Das Szenario impliziert, dass die anfängliche Masse der Kugelsternhaufen etwa 20 bis 30-mal größer als die heutige Masse war. Das ergibt für die massereichsten Kugelsternhaufen, wie etwa NGC 2808 (Bild), einige Millionen Sonnenmassen.

 

"Die meisten leichten Sterne der ersten Generation verschwinden etwa 40 Millionen Jahre nach ihrer Entstehung in den galaktischen Halo", erklärt Martin Krause vom MPE. "Dies passiert, wenn die massiven Sterne der ersten Generation am Ende ihres Lebens zu Neutronensternen und Schwarzen Löchern werden und dabei riesige Mengen an Energie freisetzen. Dadurch wird dann das übriggebliebende Gas ausgeworfen, und die leichten Sterne können aufgrund der geringeren Schwerkraft entweichen."

 

Diese Sterne könnten einen Großteil der Sterne im Halo der Milchstraße ausmachen, und sollten zweifelsohne mit der Raumfahrtmission GAIA der europäischen Weltraumbehörde ESA, die Ende 2013 starten und die Milchstraße kartographieren soll, gefunden werden.

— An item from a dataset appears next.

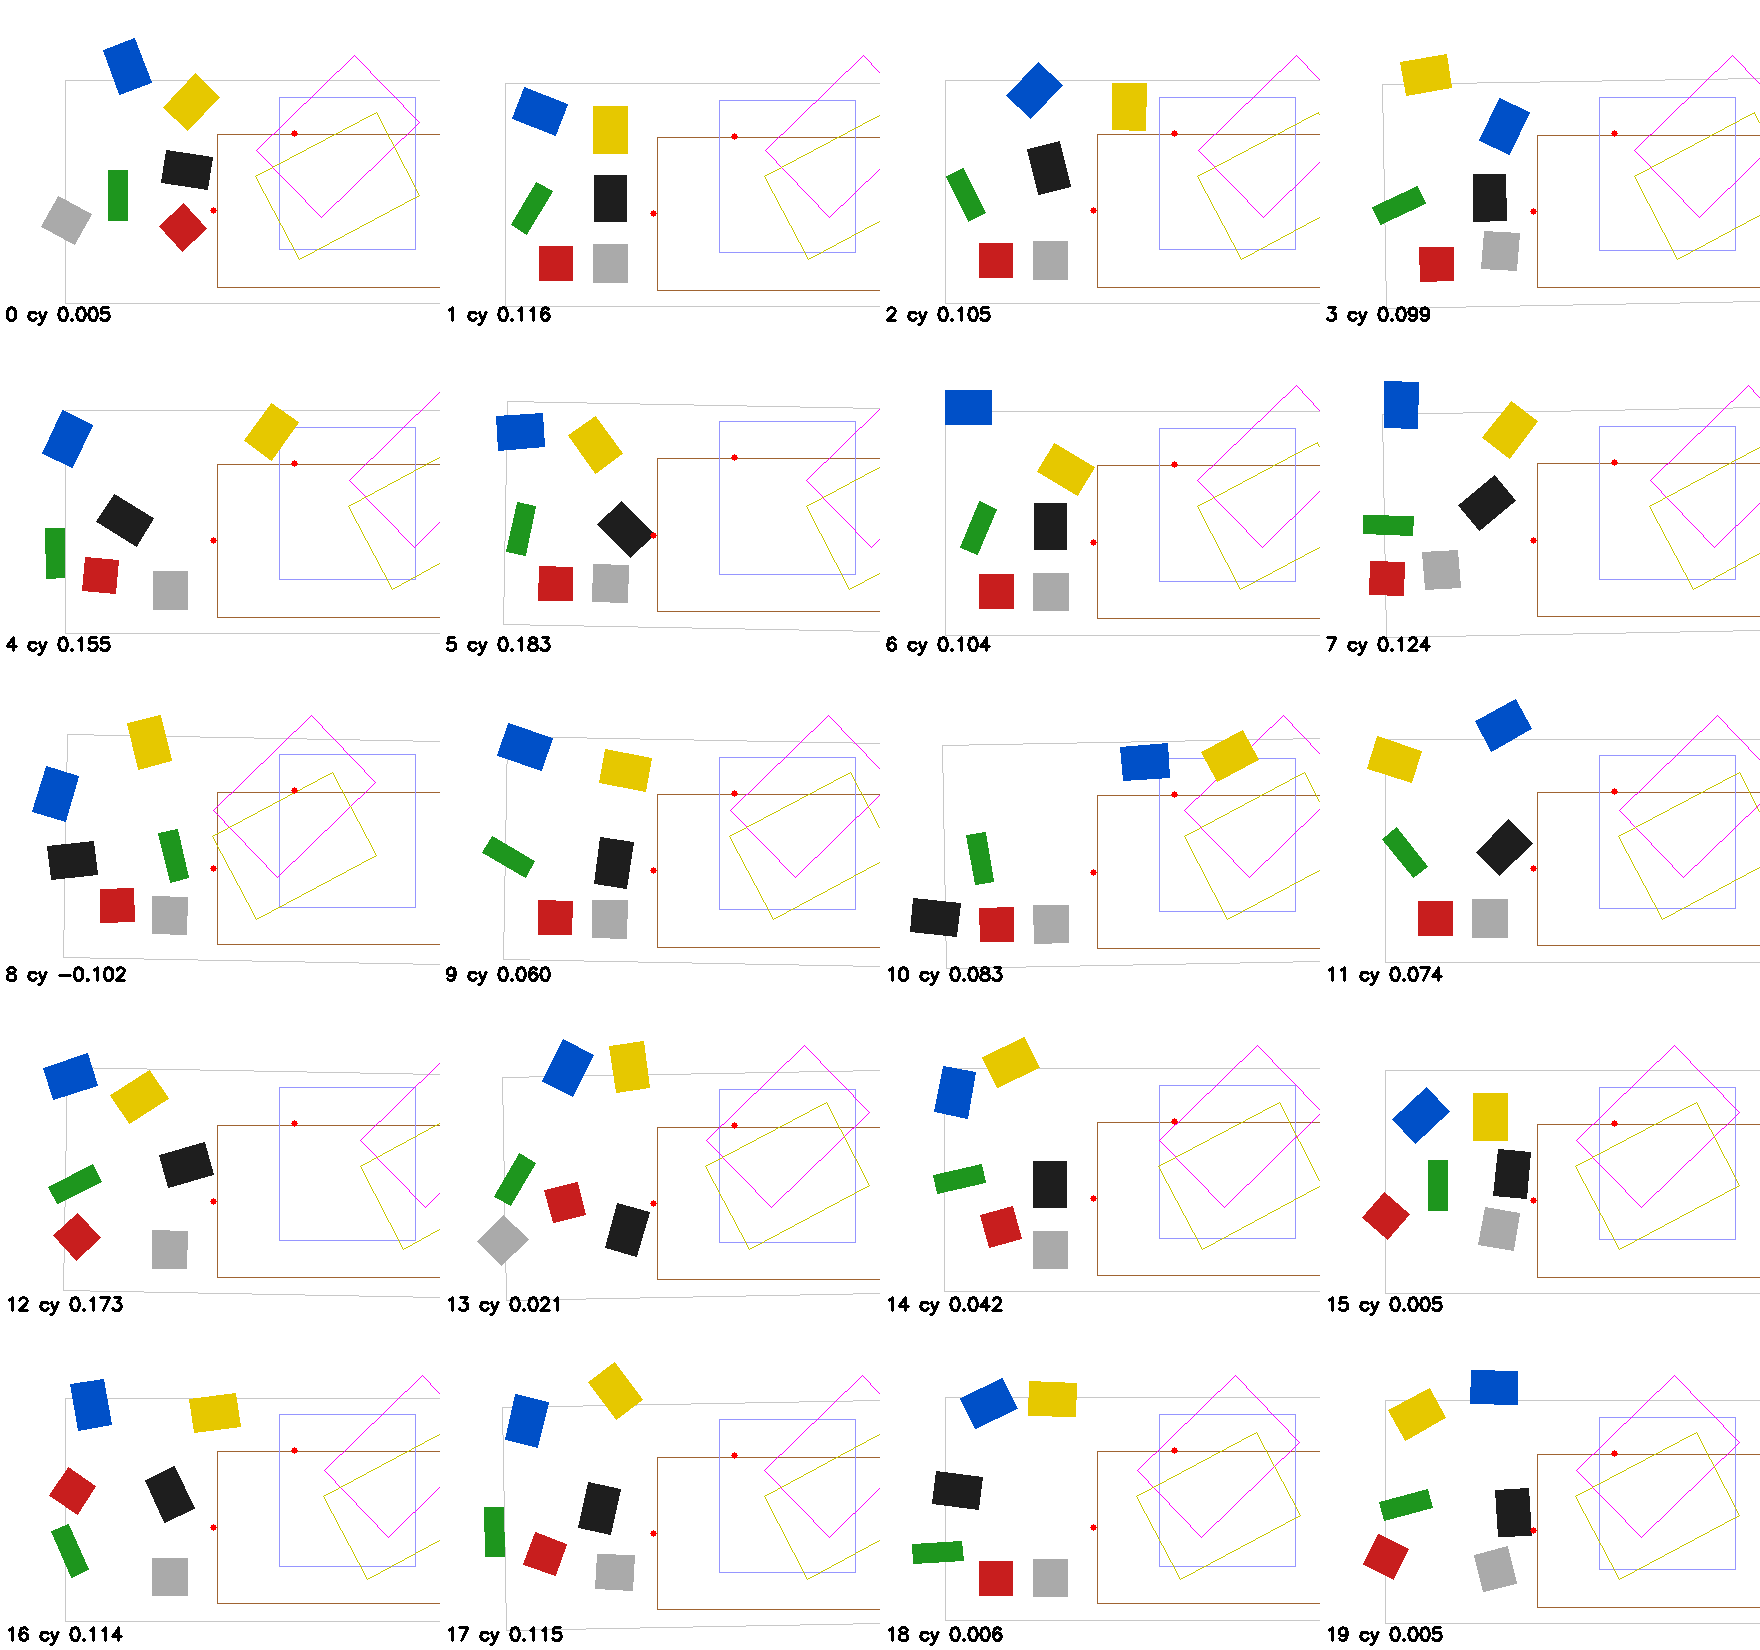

Die MPE-Wissenschaftler und ihre Kollegen möchten nun einige Schlüsselhypothesen ihres Szenarios für die chemische und dynamische Entwicklung der massereichen Sternhaufen testen. Durch mehrdimensionale hydrodynamische Computersimulationen werden sie insbesondere die Auswürfe massereicher Sterne modellieren und wie diese mit der interstellaren Materie in extremen Umgebungen wechselwirkt. Somit wollen sie auch die dadurch induzierte Sternentstehung besser verstehen – eine der interessantesten Fragen der modernen Astrophysik. Nicht zuletzt sollten diese  Arbeiten auch eine Neubestimmung des Alters der Kugelsternhaufen erlauben, das eine unabhängige Untergrenze für das Alter des Universums darstellt.